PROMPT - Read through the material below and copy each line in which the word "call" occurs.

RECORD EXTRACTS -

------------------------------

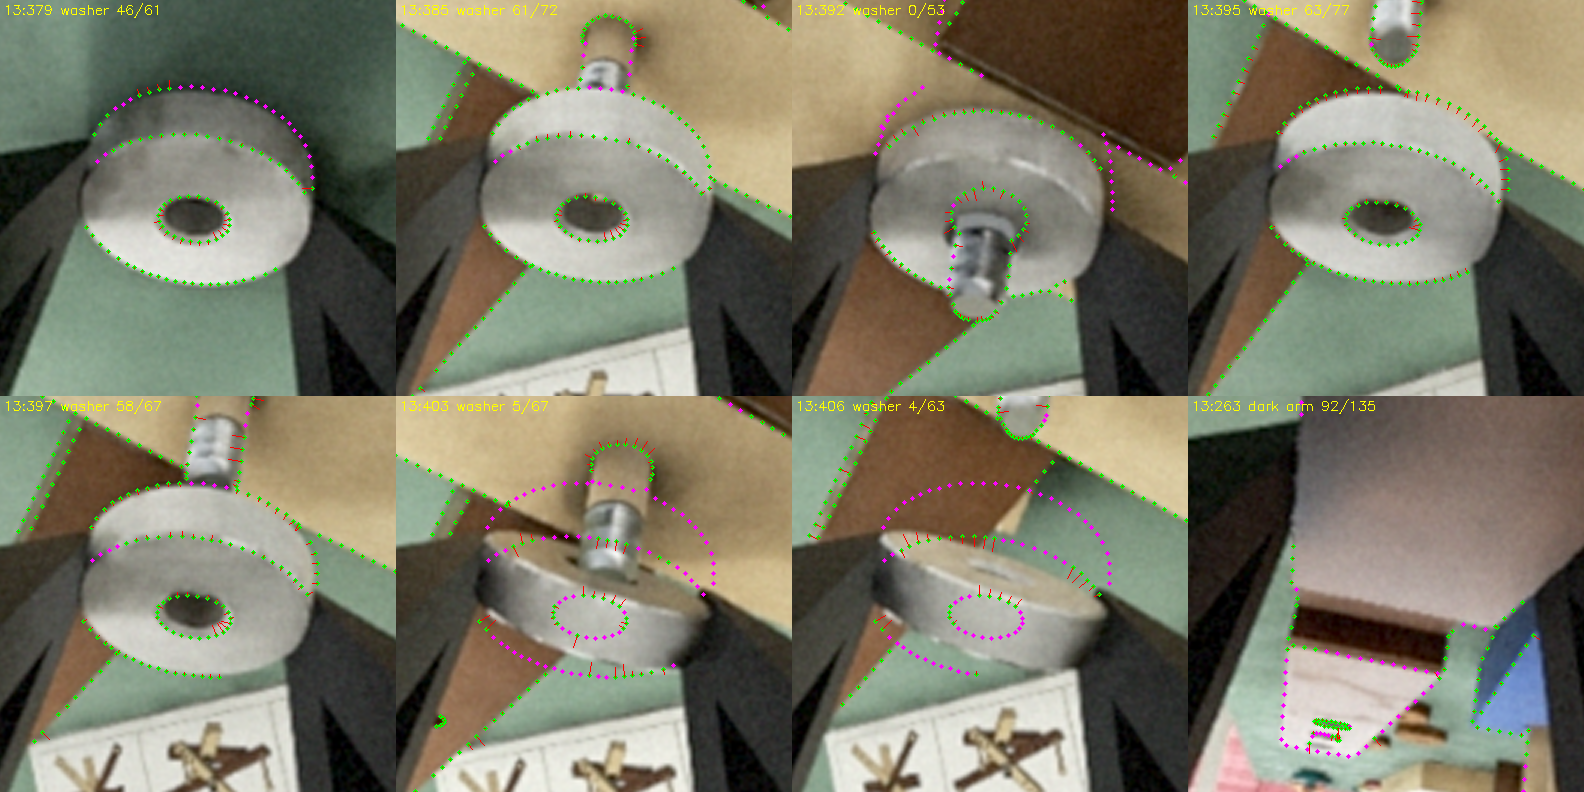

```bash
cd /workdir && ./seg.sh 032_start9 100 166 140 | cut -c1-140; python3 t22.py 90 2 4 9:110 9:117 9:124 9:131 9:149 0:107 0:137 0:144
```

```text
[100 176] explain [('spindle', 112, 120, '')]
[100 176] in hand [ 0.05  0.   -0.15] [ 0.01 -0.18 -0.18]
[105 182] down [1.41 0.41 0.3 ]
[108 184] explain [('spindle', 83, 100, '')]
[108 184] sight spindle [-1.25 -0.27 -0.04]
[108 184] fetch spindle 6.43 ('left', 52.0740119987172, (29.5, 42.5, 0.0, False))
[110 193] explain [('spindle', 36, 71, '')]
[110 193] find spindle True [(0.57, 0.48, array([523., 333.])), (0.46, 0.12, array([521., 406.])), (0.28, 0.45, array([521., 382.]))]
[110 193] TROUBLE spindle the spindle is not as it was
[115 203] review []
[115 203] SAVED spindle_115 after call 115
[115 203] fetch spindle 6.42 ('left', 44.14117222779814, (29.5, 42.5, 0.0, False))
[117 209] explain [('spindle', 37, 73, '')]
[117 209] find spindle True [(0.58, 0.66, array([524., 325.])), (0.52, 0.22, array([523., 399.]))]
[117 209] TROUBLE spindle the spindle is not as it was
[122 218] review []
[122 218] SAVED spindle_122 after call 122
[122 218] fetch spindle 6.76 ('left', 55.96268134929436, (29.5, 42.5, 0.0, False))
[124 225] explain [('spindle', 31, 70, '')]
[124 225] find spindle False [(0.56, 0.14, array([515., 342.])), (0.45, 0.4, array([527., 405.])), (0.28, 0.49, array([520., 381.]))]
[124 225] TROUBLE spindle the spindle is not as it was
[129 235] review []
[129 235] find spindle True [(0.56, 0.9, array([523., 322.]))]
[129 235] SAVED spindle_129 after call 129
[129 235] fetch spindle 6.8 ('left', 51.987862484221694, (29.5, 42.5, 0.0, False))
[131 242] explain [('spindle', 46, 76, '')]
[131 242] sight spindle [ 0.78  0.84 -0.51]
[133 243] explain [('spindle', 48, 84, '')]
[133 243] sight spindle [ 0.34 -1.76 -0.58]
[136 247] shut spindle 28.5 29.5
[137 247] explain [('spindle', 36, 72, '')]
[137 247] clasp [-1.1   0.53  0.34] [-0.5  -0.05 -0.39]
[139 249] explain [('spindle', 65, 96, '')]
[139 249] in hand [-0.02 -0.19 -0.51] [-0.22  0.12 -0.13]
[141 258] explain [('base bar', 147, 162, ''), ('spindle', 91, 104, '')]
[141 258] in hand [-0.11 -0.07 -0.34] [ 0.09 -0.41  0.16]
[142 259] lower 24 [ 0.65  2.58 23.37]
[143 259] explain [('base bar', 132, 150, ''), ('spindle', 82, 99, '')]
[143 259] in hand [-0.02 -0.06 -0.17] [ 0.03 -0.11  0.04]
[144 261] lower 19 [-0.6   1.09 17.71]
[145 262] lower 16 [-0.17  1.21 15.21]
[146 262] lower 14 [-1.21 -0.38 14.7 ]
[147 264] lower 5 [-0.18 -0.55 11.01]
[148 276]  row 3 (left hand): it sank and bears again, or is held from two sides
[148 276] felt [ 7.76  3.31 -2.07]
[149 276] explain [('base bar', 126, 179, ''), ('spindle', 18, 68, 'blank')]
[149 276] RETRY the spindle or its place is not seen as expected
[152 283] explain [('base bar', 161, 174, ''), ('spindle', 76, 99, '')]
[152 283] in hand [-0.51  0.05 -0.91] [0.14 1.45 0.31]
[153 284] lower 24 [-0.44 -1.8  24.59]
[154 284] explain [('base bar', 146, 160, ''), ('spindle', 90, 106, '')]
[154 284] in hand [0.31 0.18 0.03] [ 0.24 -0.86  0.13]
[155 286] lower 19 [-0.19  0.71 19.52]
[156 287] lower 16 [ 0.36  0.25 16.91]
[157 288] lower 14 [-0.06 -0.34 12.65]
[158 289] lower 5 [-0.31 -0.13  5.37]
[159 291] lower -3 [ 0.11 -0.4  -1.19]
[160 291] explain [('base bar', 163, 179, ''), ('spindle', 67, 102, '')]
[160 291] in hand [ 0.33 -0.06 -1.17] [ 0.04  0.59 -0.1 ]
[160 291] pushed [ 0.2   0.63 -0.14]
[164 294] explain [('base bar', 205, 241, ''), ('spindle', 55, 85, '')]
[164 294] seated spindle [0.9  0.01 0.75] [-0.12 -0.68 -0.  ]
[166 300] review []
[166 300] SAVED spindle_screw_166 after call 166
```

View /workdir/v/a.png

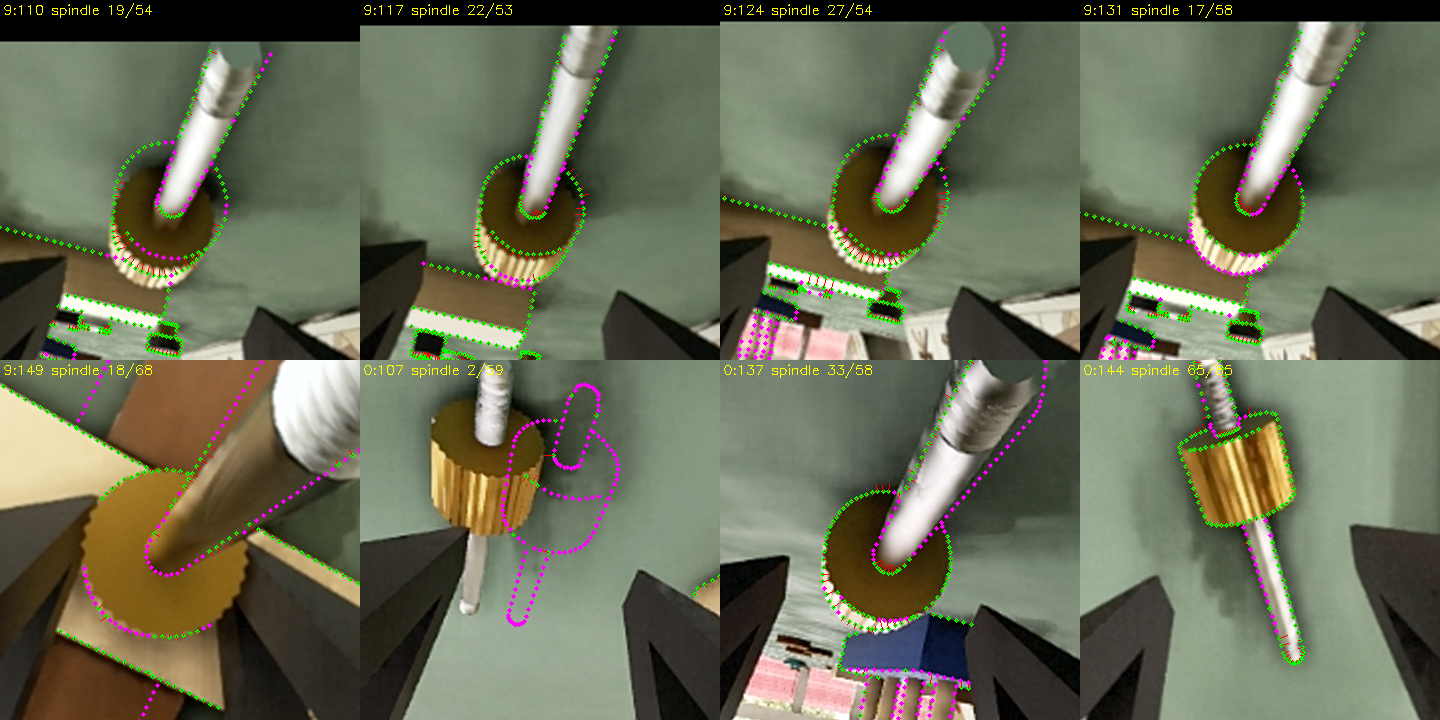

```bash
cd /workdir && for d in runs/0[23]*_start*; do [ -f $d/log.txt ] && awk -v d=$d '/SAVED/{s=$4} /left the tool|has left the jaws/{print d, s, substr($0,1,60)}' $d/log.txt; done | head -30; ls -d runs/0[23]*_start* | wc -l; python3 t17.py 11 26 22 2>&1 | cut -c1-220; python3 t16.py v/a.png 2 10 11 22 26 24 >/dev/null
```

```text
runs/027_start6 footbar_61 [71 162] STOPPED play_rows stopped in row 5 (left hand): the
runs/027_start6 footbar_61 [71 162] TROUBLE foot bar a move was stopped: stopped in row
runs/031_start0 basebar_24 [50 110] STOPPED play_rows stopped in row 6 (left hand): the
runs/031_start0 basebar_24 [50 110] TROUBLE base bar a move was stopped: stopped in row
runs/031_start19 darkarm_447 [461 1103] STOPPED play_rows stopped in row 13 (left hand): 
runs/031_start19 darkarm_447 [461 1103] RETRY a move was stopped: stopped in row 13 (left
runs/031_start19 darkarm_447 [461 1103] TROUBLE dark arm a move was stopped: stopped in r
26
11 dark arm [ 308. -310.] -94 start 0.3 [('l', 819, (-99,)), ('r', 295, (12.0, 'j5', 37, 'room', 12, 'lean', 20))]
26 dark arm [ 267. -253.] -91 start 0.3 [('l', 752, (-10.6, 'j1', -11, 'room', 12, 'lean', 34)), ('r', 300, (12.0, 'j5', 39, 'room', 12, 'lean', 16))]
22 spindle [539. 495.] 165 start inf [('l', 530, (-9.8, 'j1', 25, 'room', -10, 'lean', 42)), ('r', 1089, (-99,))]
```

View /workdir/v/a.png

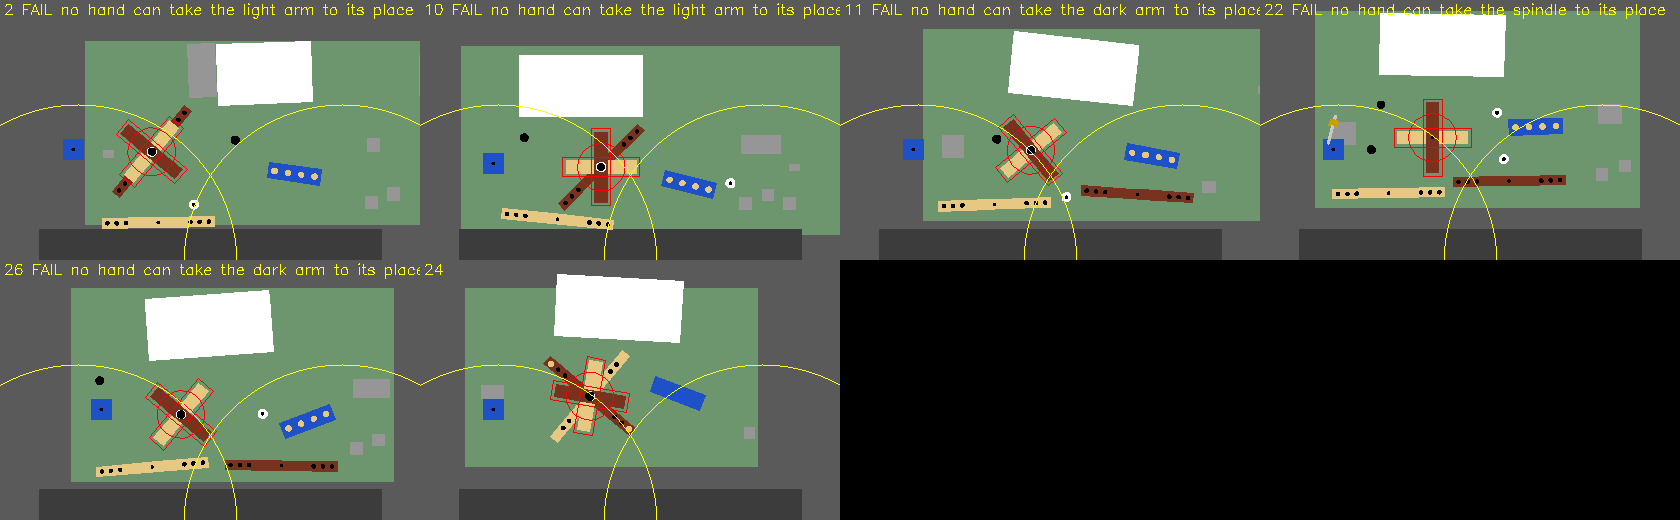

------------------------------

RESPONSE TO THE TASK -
[115 203] SAVED spindle_115 after call 115
[122 218] SAVED spindle_122 after call 122
[129 235] SAVED spindle_129 after call 129
[166 300] SAVED spindle_screw_166 after call 166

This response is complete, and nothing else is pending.